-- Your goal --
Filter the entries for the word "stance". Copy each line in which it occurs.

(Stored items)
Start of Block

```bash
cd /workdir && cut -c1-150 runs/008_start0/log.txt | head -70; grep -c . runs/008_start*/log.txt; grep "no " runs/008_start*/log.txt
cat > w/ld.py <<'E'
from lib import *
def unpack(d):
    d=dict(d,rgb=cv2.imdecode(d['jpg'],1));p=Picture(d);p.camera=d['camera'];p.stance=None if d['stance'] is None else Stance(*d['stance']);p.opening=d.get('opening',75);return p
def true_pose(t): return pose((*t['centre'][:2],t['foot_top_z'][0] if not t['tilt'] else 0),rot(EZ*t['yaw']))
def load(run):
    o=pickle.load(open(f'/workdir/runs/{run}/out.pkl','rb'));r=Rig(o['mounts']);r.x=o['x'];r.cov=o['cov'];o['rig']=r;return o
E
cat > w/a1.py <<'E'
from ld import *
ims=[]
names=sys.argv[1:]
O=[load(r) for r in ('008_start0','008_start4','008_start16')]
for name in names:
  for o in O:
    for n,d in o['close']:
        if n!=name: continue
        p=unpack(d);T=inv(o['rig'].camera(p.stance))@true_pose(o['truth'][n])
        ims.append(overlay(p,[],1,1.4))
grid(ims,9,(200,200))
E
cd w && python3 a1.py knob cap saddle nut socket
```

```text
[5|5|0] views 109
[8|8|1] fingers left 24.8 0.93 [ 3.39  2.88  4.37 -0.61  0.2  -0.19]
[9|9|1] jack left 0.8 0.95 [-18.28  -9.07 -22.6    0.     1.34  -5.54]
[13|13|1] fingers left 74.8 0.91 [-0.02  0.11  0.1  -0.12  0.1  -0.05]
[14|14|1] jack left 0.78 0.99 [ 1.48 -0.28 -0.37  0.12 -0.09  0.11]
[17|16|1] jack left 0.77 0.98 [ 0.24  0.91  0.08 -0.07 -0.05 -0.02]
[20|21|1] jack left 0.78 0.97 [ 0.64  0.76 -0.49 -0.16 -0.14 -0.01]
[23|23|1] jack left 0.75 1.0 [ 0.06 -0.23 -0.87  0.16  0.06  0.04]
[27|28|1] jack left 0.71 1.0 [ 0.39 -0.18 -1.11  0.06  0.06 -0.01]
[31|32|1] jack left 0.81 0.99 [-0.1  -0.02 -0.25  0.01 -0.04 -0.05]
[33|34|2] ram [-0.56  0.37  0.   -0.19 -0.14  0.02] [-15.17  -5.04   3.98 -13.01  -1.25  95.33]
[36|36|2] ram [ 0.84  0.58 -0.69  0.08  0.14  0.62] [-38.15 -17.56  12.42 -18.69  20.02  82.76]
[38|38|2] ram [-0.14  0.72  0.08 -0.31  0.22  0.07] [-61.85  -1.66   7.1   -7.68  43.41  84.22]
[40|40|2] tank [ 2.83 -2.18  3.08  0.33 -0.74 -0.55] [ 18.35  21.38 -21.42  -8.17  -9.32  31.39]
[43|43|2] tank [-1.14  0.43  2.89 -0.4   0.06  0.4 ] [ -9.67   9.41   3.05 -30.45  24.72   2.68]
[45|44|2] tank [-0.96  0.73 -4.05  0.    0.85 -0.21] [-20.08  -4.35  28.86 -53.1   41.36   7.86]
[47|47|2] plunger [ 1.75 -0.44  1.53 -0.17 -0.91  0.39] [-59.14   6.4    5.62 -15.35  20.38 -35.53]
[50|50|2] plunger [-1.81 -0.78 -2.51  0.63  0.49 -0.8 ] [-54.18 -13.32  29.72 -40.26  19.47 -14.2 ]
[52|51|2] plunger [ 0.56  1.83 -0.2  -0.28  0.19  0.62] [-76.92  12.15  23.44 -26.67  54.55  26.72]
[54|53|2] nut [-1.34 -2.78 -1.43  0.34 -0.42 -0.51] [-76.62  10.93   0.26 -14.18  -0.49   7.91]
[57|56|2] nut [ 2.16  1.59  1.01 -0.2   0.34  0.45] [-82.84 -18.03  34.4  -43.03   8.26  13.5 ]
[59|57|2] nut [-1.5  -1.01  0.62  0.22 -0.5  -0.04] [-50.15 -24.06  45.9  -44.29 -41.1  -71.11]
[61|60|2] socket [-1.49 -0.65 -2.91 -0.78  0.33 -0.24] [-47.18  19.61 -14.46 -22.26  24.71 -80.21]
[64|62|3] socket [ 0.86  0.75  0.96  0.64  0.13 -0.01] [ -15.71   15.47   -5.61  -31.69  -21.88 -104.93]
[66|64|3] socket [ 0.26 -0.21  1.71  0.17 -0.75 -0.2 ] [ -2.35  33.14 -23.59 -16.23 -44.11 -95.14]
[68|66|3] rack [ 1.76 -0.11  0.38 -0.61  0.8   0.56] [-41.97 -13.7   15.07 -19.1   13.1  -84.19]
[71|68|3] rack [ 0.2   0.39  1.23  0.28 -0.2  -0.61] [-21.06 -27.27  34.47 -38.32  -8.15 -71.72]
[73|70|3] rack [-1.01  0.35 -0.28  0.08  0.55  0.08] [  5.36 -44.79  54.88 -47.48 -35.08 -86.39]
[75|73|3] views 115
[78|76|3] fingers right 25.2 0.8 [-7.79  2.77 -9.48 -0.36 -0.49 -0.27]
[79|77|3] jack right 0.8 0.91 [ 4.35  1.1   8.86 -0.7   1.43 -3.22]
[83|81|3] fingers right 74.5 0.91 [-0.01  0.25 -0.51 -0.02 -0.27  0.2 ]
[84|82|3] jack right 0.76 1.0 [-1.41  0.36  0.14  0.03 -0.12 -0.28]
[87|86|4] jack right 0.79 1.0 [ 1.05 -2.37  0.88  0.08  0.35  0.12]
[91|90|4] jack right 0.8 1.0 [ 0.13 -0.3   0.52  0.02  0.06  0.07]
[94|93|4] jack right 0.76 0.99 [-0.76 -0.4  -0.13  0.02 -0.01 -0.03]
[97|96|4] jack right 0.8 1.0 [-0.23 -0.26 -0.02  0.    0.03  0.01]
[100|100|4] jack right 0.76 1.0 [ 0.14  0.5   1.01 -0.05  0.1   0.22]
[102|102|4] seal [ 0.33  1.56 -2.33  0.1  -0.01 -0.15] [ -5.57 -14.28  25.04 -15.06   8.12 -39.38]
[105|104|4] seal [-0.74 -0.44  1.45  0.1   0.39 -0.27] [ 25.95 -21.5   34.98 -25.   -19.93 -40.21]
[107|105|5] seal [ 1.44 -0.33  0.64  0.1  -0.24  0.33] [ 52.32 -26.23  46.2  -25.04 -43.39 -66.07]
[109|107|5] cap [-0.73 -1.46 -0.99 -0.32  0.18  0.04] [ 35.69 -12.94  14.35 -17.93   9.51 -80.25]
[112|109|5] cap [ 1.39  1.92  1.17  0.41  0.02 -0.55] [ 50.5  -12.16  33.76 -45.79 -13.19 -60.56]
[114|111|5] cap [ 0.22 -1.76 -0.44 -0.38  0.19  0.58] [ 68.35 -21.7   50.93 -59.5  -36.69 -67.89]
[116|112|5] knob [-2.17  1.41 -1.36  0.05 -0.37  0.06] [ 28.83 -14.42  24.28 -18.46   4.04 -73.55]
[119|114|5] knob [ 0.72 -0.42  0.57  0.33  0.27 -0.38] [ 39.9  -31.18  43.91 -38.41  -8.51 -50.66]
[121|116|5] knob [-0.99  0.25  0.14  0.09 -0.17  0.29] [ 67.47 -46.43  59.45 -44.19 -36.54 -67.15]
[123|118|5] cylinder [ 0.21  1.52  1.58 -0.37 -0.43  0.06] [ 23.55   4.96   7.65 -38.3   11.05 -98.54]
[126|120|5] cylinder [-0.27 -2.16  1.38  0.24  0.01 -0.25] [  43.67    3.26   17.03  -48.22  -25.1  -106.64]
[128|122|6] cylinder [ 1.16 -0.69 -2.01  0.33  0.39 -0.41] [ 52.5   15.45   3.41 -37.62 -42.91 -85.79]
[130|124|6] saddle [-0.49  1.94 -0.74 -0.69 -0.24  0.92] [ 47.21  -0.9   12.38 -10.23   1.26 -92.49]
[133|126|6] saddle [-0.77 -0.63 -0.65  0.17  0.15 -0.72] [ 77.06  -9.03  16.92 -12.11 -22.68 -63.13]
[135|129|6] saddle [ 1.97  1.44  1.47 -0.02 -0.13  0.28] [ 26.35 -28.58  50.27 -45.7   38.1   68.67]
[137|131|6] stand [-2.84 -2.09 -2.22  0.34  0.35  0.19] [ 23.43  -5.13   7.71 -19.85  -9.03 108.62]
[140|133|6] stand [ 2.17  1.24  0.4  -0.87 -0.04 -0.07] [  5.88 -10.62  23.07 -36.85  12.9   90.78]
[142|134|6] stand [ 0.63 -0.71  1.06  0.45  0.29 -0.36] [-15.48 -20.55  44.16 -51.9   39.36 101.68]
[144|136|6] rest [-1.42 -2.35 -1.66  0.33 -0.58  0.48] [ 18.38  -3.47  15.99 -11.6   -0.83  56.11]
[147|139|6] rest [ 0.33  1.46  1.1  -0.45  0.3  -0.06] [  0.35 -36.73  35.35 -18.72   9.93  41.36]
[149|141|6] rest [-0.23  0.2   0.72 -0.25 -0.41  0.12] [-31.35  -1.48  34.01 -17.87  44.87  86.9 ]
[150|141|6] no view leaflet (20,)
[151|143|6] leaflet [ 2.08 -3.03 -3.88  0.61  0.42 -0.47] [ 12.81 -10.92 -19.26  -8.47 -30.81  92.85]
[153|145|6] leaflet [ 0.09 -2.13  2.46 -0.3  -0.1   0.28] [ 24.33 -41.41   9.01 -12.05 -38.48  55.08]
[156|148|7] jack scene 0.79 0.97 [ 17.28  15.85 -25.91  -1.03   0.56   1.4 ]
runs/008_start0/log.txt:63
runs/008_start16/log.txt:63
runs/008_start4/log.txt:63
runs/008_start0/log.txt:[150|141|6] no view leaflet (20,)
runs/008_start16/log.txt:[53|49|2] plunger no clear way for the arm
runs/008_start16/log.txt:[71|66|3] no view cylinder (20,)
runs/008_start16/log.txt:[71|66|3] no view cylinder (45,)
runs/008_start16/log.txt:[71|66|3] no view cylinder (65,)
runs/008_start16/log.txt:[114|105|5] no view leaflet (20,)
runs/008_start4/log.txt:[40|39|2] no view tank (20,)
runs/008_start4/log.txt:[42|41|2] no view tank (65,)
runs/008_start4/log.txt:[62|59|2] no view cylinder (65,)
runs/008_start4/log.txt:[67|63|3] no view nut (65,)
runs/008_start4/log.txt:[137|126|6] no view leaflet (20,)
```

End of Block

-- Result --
    d=dict(d,rgb=cv2.imdecode(d['jpg'],1));p=Picture(d);p.camera=d['camera'];p.stance=None if d['stance'] is None else Stance(*d['stance']);p.opening=d.get('opening',75);return p
        p=unpack(d);T=inv(o['rig'].camera(p.stance))@true_pose(o['truth'][n])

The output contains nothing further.